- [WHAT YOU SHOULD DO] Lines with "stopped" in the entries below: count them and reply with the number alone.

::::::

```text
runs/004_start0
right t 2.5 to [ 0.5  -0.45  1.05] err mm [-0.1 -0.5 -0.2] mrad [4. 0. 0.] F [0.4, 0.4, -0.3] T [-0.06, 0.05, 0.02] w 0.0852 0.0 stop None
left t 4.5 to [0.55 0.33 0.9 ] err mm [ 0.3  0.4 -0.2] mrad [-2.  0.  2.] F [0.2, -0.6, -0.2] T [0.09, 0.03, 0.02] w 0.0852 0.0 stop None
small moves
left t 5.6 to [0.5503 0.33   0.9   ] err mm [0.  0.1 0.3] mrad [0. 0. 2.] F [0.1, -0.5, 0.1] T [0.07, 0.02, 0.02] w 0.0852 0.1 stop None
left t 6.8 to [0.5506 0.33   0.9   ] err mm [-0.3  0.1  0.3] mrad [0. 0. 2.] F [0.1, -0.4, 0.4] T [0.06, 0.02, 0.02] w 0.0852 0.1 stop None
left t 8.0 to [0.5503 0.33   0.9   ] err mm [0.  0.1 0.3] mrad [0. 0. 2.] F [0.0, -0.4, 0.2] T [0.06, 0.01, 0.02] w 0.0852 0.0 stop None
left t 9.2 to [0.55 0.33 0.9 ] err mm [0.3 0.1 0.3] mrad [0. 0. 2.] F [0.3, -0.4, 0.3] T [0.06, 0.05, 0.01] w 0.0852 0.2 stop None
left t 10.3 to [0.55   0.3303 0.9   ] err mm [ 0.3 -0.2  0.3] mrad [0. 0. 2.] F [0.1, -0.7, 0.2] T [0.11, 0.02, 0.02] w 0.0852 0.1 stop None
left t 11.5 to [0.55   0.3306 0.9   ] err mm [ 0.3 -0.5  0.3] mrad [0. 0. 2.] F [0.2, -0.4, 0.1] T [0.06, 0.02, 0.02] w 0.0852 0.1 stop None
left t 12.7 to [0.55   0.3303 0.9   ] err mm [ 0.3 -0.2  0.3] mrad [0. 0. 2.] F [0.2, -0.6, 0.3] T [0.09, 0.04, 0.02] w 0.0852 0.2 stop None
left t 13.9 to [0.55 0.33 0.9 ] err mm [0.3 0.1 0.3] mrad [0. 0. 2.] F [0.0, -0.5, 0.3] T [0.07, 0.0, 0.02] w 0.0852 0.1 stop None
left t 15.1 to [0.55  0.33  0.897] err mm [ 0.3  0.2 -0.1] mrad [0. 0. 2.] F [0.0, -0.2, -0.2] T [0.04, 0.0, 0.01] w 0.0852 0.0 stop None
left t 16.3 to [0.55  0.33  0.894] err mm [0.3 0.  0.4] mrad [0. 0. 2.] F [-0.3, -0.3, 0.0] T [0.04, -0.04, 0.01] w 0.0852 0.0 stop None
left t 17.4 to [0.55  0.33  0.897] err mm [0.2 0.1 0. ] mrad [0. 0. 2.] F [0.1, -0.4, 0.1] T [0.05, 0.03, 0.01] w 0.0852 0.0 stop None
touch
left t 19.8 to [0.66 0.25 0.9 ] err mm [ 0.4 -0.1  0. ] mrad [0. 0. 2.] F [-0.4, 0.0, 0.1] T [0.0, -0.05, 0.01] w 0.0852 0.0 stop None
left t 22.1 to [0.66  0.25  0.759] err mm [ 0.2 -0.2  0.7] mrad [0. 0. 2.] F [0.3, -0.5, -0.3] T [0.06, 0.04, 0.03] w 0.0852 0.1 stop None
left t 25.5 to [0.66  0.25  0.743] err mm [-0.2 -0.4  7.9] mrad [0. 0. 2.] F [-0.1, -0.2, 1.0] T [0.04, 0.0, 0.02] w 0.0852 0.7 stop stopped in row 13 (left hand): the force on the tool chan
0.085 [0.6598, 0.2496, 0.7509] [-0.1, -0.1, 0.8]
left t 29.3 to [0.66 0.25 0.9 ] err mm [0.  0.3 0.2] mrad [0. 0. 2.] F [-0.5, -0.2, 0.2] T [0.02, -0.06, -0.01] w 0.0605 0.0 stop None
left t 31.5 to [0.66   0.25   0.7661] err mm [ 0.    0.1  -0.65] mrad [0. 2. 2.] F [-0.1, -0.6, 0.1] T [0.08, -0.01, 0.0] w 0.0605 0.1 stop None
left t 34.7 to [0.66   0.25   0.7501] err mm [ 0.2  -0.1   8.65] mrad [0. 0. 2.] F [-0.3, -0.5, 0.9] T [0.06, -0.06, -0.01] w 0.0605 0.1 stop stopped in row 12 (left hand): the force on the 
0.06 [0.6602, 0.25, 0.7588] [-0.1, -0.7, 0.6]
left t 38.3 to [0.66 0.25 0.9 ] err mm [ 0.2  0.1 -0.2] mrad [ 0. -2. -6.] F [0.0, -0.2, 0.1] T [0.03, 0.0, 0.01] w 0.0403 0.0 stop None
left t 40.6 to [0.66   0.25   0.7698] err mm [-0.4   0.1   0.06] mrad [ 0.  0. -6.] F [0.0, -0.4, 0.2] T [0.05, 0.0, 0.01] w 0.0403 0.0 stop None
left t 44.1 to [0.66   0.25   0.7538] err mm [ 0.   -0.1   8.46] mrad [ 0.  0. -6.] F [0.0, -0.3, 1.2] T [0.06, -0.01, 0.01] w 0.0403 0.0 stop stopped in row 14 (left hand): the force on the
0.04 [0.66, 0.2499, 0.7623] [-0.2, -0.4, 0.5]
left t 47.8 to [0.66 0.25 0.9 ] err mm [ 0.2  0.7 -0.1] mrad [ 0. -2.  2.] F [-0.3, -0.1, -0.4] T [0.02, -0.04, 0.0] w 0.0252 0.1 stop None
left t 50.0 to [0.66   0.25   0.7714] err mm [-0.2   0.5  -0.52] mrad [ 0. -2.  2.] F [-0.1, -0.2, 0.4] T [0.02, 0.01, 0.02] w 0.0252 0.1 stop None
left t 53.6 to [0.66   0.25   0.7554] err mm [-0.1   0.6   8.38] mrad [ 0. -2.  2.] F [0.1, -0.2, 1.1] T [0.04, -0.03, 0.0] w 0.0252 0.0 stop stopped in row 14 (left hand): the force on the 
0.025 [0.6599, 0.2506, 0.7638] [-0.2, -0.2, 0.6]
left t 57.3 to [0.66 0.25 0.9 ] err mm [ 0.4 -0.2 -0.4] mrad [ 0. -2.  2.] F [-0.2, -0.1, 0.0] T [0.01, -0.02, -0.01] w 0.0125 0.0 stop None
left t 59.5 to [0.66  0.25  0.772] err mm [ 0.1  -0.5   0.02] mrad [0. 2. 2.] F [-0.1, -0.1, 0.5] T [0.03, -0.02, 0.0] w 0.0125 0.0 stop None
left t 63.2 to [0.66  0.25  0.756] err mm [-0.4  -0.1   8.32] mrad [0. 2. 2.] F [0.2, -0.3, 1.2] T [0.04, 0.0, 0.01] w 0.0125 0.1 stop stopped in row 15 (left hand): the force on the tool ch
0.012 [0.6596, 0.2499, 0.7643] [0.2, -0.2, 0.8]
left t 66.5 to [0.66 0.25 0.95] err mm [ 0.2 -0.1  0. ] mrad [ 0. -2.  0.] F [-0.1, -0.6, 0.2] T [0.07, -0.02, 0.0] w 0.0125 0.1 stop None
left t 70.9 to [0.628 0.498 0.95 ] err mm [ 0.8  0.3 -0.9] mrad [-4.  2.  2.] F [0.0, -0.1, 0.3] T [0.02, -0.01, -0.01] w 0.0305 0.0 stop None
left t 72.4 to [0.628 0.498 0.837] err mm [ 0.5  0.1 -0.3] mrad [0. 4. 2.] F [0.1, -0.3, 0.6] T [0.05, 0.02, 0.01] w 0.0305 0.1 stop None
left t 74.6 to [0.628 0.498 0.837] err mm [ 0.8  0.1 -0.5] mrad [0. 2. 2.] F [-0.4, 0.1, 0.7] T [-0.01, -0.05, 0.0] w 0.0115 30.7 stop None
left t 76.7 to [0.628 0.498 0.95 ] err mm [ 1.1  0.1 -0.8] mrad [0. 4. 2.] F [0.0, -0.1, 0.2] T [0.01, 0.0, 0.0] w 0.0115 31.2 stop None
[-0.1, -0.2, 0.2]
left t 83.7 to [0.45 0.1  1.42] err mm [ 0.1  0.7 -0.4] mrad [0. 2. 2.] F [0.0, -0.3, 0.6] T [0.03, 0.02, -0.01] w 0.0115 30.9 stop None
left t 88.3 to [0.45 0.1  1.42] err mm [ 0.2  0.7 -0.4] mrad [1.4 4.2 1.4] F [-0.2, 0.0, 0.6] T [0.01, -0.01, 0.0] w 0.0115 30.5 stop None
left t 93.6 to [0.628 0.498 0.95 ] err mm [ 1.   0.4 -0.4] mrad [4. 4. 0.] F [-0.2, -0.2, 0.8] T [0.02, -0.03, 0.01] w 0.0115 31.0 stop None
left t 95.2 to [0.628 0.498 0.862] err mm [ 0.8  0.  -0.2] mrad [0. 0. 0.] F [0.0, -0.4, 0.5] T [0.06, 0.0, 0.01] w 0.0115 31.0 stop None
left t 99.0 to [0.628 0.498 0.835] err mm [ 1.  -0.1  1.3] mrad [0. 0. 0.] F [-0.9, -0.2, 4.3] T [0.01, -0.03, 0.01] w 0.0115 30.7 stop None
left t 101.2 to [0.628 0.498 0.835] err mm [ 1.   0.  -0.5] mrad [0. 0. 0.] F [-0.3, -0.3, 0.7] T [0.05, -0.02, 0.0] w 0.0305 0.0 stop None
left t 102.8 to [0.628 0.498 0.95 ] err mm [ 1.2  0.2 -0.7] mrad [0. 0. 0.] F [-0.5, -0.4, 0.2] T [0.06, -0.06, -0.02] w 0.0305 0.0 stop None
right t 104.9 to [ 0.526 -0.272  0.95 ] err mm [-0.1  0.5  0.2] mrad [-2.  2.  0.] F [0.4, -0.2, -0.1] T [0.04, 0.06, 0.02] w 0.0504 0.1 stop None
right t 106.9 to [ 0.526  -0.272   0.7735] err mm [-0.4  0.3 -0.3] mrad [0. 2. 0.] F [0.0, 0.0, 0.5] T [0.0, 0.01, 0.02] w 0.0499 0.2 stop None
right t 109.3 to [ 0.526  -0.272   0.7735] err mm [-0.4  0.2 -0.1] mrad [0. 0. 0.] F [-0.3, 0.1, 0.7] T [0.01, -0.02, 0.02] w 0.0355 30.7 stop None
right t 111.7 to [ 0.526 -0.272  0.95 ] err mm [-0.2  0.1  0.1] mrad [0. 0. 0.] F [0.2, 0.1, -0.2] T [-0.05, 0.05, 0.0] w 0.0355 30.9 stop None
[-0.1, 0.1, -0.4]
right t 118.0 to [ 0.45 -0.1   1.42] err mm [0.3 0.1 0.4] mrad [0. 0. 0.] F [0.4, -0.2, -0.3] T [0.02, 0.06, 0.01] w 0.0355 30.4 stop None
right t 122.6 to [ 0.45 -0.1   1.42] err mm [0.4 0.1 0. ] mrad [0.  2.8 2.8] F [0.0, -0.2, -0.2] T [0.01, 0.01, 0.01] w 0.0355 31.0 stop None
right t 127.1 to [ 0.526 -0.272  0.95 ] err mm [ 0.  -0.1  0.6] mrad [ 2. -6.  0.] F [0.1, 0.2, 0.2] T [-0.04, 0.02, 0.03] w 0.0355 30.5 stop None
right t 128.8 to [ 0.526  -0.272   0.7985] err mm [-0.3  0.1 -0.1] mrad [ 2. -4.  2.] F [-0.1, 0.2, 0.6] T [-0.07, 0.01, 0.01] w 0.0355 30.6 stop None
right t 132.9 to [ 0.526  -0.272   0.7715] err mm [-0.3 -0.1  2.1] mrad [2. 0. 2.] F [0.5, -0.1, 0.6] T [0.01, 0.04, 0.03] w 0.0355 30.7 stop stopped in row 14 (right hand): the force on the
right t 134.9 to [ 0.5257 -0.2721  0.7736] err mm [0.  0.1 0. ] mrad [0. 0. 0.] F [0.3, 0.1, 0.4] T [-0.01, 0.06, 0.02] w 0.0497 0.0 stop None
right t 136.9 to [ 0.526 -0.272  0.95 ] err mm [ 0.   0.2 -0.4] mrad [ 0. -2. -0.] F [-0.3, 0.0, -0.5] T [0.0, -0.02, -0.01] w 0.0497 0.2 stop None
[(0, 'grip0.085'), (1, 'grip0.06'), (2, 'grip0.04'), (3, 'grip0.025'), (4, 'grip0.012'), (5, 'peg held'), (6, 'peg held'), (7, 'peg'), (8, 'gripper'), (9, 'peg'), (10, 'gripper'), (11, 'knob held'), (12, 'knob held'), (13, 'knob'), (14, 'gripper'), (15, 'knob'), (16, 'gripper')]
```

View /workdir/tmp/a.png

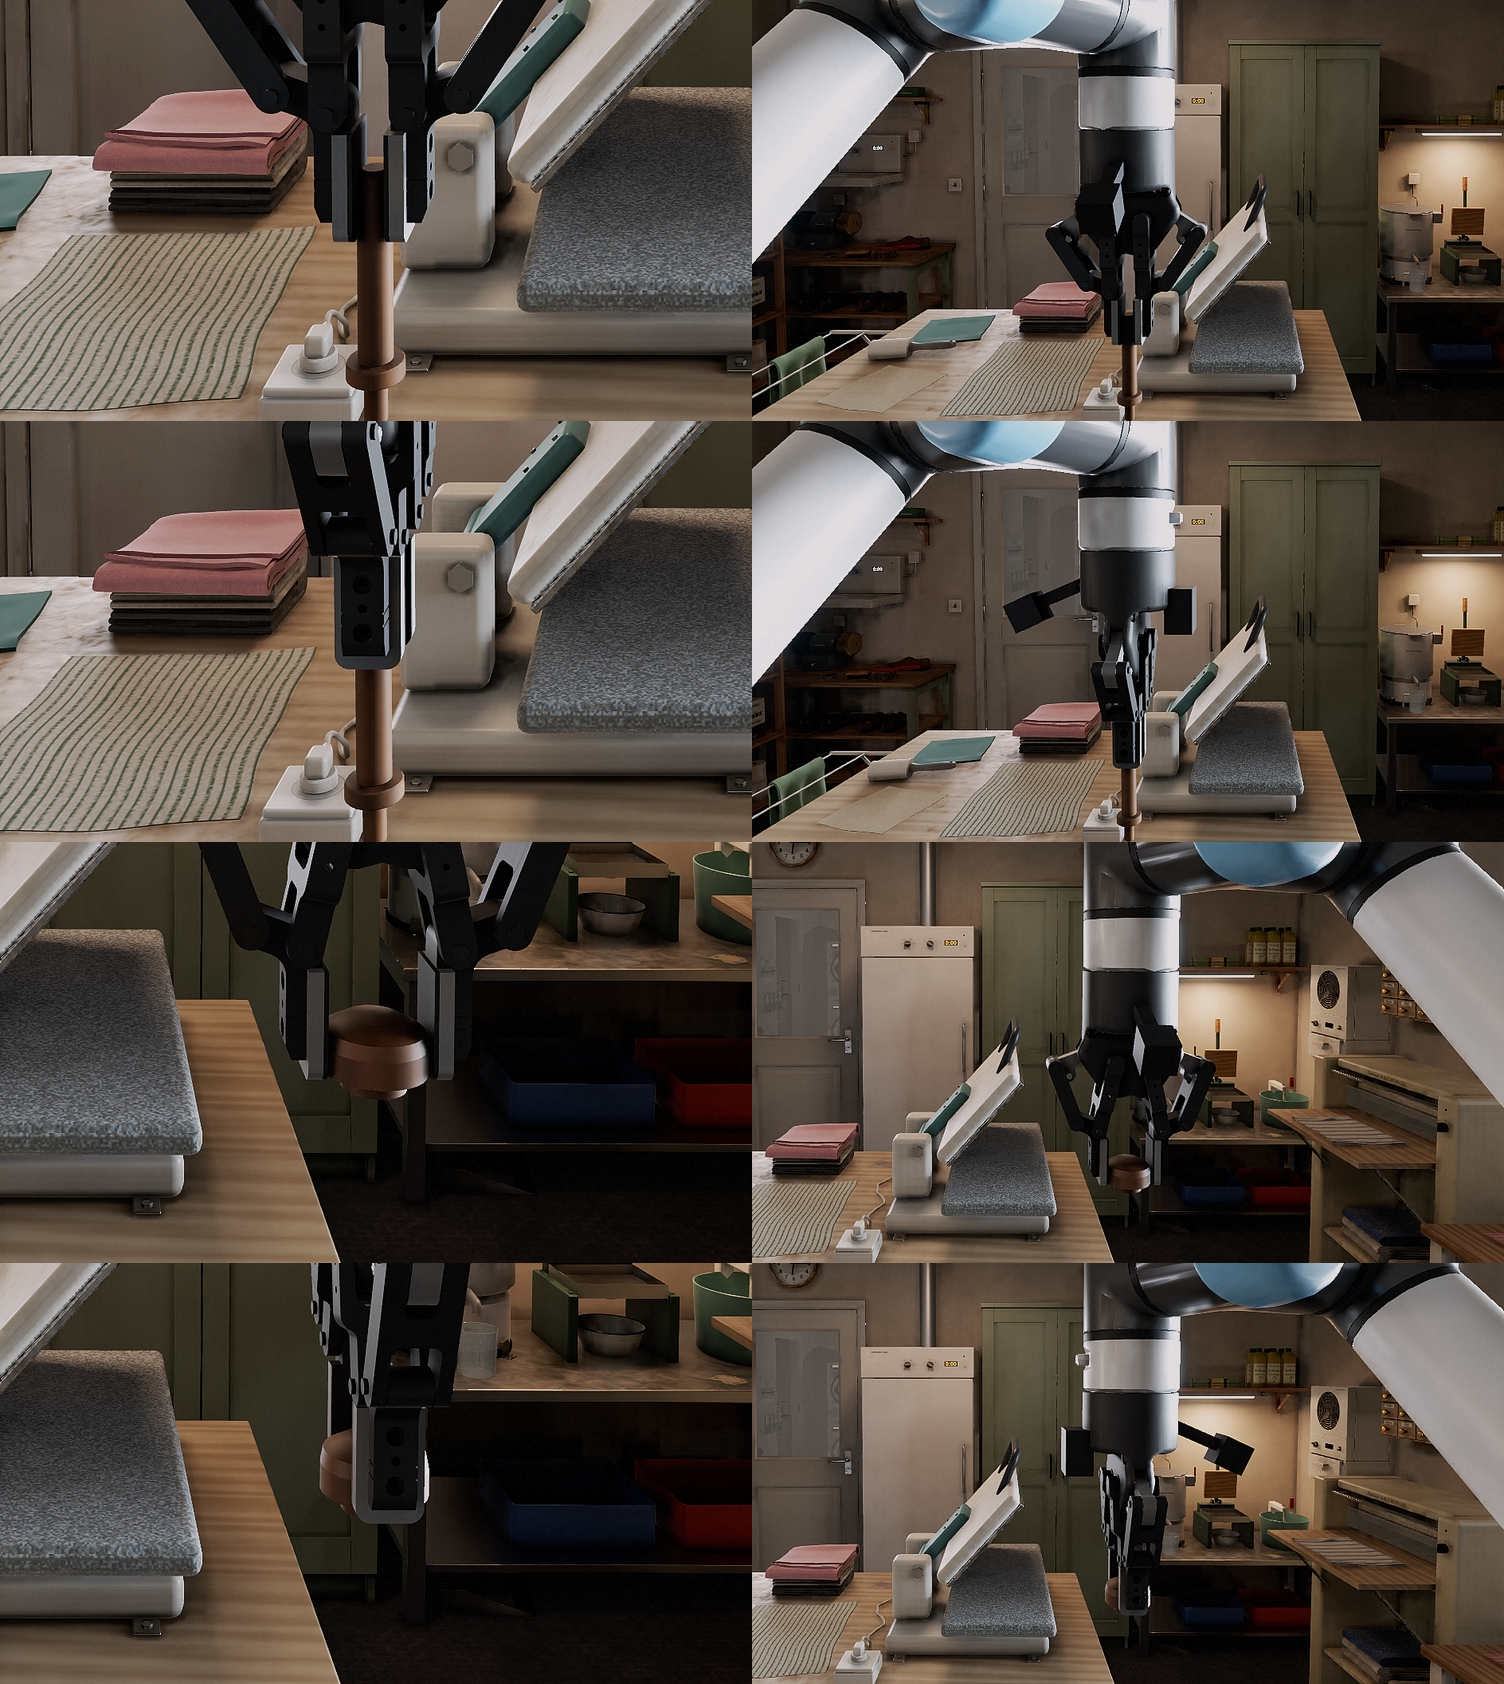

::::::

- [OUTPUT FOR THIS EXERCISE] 6